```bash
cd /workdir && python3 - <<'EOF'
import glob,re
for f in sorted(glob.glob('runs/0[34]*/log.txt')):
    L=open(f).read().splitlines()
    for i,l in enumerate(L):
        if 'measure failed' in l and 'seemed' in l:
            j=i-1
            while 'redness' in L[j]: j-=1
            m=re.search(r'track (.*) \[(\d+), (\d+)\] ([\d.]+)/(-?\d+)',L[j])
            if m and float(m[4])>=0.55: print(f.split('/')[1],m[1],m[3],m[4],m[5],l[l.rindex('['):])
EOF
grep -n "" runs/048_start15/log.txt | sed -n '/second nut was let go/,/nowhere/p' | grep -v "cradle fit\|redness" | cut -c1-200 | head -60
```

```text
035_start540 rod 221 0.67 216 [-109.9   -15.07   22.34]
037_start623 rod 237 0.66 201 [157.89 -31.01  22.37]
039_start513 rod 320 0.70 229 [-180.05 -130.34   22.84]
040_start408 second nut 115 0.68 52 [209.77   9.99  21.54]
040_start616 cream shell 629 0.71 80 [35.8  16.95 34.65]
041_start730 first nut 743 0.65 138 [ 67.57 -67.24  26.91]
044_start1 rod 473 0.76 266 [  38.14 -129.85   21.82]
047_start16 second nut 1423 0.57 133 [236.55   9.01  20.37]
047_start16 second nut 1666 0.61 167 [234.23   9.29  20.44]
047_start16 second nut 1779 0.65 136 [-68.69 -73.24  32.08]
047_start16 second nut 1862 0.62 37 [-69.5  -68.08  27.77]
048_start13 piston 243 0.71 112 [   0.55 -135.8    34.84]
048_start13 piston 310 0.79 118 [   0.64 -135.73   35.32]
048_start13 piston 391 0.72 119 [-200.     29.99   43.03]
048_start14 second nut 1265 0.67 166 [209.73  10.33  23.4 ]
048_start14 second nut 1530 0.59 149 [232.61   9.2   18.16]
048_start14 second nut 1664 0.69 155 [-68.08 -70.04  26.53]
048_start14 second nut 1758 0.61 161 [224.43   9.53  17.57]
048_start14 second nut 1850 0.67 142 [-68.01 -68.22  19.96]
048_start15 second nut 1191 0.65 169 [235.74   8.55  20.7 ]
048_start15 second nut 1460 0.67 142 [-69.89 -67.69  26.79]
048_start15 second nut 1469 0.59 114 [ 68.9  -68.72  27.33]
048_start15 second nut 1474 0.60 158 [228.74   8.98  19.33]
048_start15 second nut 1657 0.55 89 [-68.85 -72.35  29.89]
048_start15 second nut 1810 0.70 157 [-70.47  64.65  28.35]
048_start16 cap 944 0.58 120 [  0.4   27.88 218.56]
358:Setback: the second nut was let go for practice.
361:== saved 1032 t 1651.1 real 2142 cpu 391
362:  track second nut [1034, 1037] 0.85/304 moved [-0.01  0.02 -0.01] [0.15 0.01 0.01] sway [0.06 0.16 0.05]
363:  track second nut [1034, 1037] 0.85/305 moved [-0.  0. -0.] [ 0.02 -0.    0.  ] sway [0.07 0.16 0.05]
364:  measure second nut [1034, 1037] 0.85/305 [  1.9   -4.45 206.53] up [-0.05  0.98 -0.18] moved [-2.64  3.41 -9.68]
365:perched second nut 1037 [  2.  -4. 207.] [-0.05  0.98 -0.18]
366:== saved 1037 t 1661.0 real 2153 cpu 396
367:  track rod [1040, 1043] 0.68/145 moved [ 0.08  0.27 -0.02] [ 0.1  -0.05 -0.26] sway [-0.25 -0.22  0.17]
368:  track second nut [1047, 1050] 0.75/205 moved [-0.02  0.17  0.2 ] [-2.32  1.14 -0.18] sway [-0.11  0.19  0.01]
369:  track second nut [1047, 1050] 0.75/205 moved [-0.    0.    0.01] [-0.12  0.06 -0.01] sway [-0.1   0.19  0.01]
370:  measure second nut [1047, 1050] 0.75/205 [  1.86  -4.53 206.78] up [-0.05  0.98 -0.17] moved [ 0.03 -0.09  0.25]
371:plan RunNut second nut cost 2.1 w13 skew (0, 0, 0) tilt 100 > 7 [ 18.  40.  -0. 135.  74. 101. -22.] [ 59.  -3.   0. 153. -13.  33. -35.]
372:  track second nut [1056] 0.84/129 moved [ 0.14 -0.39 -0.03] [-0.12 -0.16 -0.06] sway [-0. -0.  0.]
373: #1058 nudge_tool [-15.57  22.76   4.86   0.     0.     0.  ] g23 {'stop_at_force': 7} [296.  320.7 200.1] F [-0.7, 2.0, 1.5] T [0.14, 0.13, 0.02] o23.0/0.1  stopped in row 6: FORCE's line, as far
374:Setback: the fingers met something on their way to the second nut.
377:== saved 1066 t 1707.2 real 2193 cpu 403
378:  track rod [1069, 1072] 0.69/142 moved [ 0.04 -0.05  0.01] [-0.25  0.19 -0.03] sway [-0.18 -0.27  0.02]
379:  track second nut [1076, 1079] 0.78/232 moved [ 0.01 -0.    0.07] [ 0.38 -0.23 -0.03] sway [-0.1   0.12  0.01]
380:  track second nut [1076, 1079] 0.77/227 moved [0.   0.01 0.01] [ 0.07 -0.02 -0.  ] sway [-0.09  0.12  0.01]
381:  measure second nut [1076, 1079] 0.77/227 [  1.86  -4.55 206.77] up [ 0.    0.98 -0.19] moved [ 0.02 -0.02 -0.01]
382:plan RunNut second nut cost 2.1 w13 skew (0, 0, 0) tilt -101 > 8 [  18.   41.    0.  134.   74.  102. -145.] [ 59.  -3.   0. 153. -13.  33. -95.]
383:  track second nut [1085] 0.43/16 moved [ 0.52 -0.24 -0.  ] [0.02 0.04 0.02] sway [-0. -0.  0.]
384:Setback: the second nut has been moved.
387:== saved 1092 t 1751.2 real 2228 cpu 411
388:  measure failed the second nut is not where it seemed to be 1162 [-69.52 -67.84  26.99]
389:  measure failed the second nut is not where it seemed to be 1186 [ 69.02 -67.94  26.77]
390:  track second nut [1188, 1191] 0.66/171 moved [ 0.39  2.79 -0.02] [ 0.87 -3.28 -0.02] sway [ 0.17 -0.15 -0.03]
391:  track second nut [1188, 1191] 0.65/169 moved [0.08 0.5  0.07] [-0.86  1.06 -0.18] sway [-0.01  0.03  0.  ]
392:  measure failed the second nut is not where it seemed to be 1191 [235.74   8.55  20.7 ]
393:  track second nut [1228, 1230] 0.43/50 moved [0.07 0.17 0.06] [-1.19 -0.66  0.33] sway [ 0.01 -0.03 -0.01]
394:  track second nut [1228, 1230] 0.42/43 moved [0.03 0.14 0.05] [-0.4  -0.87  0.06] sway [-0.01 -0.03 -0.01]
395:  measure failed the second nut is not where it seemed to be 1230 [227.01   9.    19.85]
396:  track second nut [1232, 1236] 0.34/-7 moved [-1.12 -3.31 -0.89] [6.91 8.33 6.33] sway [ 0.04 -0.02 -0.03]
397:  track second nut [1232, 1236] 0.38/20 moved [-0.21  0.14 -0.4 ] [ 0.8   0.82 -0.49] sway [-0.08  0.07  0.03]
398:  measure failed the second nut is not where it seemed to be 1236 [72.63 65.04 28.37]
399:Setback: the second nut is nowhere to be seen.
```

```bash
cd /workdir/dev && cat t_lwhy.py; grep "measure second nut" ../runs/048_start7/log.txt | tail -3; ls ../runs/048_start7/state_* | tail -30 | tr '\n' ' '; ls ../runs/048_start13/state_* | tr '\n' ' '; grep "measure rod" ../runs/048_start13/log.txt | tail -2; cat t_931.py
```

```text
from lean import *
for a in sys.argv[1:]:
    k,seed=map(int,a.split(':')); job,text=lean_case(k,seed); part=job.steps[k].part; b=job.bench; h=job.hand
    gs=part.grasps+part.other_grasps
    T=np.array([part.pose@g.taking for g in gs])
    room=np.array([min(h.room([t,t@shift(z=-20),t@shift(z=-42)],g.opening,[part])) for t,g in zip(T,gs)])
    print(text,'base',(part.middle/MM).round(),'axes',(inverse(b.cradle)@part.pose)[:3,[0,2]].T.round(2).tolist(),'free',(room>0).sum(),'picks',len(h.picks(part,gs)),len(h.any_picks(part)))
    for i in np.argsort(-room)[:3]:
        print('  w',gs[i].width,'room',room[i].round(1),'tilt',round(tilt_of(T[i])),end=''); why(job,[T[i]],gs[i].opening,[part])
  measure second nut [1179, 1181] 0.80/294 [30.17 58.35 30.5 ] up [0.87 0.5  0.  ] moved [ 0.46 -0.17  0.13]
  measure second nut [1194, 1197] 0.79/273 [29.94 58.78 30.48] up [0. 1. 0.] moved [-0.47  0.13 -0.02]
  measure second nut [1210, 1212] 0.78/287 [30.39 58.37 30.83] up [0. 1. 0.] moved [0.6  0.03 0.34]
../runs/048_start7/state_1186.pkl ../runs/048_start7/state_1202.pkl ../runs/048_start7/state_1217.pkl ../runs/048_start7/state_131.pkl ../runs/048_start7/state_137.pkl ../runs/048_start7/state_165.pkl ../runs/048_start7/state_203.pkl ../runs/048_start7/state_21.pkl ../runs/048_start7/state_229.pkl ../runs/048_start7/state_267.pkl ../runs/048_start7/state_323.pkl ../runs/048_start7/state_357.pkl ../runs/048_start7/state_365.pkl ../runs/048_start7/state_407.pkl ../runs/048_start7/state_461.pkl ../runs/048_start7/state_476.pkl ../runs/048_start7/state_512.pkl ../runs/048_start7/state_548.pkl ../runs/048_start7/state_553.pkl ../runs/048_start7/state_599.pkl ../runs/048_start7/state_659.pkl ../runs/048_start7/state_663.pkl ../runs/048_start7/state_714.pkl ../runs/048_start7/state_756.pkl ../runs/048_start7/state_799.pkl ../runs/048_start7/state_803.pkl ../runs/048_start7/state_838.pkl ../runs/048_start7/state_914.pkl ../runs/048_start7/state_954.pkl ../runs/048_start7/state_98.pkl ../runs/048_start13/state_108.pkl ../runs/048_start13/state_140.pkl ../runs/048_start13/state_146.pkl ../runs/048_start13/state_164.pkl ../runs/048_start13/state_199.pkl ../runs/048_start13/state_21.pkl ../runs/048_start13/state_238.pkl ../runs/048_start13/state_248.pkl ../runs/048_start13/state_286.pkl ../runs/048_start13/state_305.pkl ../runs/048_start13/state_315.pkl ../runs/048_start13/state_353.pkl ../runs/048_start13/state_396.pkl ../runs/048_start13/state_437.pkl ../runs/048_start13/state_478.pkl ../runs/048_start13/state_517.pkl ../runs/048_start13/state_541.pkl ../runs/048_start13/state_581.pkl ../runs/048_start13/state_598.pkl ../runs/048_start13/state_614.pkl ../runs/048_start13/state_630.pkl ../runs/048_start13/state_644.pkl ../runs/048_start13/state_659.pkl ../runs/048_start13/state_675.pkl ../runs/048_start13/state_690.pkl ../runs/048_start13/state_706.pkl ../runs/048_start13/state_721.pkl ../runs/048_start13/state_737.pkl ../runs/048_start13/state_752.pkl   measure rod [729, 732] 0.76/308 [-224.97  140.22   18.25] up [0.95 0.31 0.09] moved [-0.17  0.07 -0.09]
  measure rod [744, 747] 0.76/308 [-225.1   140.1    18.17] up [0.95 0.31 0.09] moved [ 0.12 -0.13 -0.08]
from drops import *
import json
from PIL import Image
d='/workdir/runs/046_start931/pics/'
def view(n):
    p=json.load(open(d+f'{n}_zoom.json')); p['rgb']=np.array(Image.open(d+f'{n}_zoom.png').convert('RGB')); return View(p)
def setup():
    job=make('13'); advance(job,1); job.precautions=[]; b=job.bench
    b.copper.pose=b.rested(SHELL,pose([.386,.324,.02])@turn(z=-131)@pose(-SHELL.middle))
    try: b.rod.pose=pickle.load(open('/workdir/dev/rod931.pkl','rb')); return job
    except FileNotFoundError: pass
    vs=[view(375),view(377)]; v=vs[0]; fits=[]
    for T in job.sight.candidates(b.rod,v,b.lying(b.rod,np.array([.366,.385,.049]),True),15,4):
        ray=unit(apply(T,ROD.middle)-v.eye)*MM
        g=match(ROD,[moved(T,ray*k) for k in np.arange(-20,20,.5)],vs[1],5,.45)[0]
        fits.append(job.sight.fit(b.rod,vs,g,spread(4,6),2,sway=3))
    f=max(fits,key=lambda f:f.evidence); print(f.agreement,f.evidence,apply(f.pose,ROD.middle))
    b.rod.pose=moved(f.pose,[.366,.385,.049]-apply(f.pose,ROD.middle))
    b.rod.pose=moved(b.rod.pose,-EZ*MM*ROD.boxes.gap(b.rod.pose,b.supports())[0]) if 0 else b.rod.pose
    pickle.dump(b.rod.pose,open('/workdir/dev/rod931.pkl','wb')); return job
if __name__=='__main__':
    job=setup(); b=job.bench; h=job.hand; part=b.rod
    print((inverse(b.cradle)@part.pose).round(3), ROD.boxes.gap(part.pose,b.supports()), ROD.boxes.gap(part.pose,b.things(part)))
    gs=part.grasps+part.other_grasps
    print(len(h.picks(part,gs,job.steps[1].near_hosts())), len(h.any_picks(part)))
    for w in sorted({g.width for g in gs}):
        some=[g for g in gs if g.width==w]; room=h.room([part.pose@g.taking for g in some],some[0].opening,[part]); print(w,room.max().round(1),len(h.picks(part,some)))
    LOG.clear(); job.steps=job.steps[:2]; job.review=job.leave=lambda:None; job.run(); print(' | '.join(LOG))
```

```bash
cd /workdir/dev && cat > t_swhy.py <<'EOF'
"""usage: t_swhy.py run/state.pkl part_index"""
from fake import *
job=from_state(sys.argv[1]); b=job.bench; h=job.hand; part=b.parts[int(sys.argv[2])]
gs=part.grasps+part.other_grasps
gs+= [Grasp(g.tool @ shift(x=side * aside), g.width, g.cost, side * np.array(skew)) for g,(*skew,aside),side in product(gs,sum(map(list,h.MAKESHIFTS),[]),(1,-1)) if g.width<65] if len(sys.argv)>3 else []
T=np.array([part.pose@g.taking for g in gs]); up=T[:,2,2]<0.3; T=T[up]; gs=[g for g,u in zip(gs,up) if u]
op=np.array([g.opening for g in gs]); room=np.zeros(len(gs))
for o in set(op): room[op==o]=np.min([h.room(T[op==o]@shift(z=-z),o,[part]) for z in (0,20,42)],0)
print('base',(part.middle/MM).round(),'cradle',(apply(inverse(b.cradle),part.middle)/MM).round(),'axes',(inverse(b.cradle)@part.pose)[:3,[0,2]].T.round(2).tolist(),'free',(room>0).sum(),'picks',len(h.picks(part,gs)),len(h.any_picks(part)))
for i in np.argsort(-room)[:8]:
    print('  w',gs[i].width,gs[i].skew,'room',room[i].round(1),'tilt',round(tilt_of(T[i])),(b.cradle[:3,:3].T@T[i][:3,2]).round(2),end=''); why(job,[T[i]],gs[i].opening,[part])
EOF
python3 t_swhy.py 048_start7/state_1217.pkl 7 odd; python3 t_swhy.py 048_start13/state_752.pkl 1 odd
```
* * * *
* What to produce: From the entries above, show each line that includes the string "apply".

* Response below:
        ray=unit(apply(T,ROD.middle)-v.eye)*MM
    f=max(fits,key=lambda f:f.evidence); print(f.agreement,f.evidence,apply(f.pose,ROD.middle))
    b.rod.pose=moved(f.pose,[.366,.385,.049]-apply(f.pose,ROD.middle))
print('base',(part.middle/MM).round(),'cradle',(apply(inverse(b.cradle),part.middle)/MM).round(),'axes',(inverse(b.cradle)@part.pose)[:3,[0,2]].T.round(2).tolist(),'free',(room>0).sum(),'picks',len(h.picks(part,gs)),len(h.any_picks(part)))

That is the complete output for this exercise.